В тот же год пятиэтажные дома возвратили совхозу. Евдокия Пальма пошла работать поварихой в школу, где ее дочь Татьяна пробивалась к вершинам знаний через шумные драки и слезы, поскольку все мальчишки, особенно старшеклассники, норовили потрогать ее за попку.

Дом построили быстро. Стоил он дорого.

Когда решили, что Дом готов, остались только достройки, а деревенский дом никогда не бывает готовым, но все достраивается, созвали народ на новоселье. Немного: студентку Алину, Инну Павловну, плотника Лыкова с женой и дочкой, директора совхоза – он поспешествовал строительству – и Василия Егорова.

Первой запустили в Дом кошку. Вслед за кошкой Алина занесла портрет покойной церковной сторожихи Анны с младенцем. Краснощекий веселый младенец держал в руках бублик. Анна была молодая и радостная. И радостная природа за ее спиной сливалась с небом и космосом. Таня внесла за Алиной хлеб.

Неистовость, с которой Бриллиантов строил дом, не разгибал спины сам и не давал роздыху плотнику Лыкову, всех поражала – и чего надрывается? Лишь Василий Егоров догадывался, что его закадычному другу надо быстрее развесить картины – он томится по храму. Наверное, так же скучал и томился по храму и нес его в себе русский гений Кузьма Петров-Водкин.

Развешивая картины, Василий Егоров обнаружил незнакомый ему портрет – мужик с лисьей шкурой вместо шарфа. Мужик смотрел на него как бы с насмешкой.

– Панька, – сказал Егоров. – Живой!

– Не знаю, живой он или нет, но я тут с ним встретился ночью. Может, привиделся…

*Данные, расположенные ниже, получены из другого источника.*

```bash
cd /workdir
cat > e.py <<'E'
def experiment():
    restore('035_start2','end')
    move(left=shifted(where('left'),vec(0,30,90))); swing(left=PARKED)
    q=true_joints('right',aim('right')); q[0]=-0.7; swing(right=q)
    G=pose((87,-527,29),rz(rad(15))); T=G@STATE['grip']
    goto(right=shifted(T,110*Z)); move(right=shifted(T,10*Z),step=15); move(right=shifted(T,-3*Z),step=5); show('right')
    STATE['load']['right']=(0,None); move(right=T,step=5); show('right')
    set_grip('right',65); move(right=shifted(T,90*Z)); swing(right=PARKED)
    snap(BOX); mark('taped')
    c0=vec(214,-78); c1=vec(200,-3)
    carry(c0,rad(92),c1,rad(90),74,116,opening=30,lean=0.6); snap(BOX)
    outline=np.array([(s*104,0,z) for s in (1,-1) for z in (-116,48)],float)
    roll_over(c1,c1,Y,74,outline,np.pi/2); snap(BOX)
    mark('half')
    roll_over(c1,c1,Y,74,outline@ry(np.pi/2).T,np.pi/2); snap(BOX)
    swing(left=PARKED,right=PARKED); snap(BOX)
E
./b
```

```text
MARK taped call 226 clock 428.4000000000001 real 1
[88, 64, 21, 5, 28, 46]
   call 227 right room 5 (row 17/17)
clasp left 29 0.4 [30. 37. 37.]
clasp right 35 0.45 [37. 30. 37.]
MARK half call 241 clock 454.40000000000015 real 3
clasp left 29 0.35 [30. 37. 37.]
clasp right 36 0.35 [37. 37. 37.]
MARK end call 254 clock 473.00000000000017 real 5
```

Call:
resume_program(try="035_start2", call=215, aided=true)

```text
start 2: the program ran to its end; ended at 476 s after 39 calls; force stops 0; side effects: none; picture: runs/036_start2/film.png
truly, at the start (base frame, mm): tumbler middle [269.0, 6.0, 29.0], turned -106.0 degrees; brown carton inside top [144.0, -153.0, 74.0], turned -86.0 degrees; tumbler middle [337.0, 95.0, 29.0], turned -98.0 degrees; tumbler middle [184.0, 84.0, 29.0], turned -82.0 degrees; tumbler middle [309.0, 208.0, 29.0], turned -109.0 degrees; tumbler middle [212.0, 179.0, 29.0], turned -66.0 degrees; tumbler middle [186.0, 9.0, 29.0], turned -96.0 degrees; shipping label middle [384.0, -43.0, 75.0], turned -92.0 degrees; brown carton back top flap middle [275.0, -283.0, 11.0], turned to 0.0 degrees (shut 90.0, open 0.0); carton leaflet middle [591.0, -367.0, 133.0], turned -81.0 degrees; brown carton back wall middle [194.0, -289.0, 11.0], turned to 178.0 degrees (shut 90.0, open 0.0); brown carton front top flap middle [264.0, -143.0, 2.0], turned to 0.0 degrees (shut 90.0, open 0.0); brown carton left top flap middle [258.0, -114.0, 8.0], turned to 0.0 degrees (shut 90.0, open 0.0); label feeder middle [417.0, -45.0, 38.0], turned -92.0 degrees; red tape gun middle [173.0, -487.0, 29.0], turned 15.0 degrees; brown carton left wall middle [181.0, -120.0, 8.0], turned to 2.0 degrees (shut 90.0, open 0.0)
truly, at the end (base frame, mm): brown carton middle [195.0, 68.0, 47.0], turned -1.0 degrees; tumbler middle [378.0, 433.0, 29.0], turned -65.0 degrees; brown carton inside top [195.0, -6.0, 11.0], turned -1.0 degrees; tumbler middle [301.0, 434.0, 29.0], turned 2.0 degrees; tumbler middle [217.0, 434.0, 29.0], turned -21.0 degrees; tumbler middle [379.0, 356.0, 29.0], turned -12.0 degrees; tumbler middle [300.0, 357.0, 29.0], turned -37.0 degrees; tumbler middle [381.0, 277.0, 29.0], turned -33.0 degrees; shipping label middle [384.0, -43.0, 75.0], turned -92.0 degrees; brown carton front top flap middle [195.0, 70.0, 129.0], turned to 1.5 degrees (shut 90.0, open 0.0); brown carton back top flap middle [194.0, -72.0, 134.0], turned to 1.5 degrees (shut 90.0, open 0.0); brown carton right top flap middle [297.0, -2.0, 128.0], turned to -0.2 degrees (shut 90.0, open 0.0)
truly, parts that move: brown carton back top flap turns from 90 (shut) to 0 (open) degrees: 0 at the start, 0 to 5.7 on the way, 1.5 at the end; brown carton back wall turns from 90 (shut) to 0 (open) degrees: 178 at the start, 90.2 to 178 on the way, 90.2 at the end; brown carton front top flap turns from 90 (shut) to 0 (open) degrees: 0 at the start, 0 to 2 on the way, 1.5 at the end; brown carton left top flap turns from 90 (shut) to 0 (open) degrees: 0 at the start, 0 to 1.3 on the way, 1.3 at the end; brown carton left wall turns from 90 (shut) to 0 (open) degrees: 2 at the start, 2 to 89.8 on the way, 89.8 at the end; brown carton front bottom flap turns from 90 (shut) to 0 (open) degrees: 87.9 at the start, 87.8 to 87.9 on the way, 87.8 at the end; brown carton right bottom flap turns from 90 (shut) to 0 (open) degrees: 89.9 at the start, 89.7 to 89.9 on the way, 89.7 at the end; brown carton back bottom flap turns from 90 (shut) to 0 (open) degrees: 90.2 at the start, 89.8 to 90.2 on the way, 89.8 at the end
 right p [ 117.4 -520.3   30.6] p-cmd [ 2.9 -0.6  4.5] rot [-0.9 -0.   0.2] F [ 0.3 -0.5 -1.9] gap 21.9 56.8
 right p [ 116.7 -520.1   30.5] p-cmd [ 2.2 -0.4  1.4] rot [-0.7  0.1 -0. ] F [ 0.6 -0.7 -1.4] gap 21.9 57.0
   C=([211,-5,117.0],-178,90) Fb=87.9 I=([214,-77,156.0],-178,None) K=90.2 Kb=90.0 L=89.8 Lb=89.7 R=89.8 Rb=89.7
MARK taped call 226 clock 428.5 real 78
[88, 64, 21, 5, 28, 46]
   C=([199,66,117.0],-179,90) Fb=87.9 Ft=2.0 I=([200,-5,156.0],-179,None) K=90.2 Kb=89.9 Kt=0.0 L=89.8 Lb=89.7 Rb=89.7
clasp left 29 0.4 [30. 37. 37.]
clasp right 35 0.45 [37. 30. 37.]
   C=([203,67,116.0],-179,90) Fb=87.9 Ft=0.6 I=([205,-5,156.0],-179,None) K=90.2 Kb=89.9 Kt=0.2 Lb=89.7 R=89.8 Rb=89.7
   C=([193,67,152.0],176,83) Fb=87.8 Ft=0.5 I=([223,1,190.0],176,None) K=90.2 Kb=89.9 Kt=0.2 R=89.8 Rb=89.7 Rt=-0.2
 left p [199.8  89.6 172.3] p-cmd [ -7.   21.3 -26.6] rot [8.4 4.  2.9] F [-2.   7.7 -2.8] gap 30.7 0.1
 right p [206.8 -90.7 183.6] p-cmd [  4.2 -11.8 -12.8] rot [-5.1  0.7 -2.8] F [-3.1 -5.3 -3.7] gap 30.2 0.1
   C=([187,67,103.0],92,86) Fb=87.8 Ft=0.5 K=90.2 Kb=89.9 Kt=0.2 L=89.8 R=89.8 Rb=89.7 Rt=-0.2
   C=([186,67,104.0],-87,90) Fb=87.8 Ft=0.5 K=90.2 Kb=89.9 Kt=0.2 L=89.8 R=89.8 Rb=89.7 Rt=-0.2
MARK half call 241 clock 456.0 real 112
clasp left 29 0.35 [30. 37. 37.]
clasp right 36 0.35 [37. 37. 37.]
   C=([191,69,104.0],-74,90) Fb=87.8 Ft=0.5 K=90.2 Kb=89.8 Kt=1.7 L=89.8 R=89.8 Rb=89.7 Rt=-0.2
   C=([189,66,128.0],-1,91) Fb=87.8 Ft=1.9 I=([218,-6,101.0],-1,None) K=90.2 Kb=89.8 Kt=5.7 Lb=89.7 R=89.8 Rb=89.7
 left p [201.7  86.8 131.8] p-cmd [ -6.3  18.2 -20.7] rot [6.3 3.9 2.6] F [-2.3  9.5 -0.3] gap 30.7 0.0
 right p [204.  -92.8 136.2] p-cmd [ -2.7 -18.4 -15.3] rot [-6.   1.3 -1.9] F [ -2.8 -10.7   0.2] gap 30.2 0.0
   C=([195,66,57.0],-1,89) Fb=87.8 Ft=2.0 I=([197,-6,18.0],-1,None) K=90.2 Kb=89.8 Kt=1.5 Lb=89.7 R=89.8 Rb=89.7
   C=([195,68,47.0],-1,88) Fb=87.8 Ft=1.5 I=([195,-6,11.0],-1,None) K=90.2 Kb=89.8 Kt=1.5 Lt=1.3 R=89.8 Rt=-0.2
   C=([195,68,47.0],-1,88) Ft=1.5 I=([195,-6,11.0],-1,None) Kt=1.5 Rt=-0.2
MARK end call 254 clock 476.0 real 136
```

На картине слоился туман, почему-то охристый с белыми протяжками, как узор на песчанике. Из тумана, словно из вечности, выходил Панька, но не лез вперед, так и оставался в охре, как в прошлом или, что совсем странно, – в будущем. Бриллиантов был чем-то похож на него, как птица на птицу или рыба на рыбу…

В большом селе с названием Сельцо стояла старинная церковь, как говорили местные юноши – имени Ильи Пророка. Сохранились в ней фрагменты «Страшного суда». В великих городских храмах все больше «Тайную вечерю» писали, а в деревенских все «Страшный суд». Православный Бог народен, его способы наказания предсказуемы – огонь да вилы.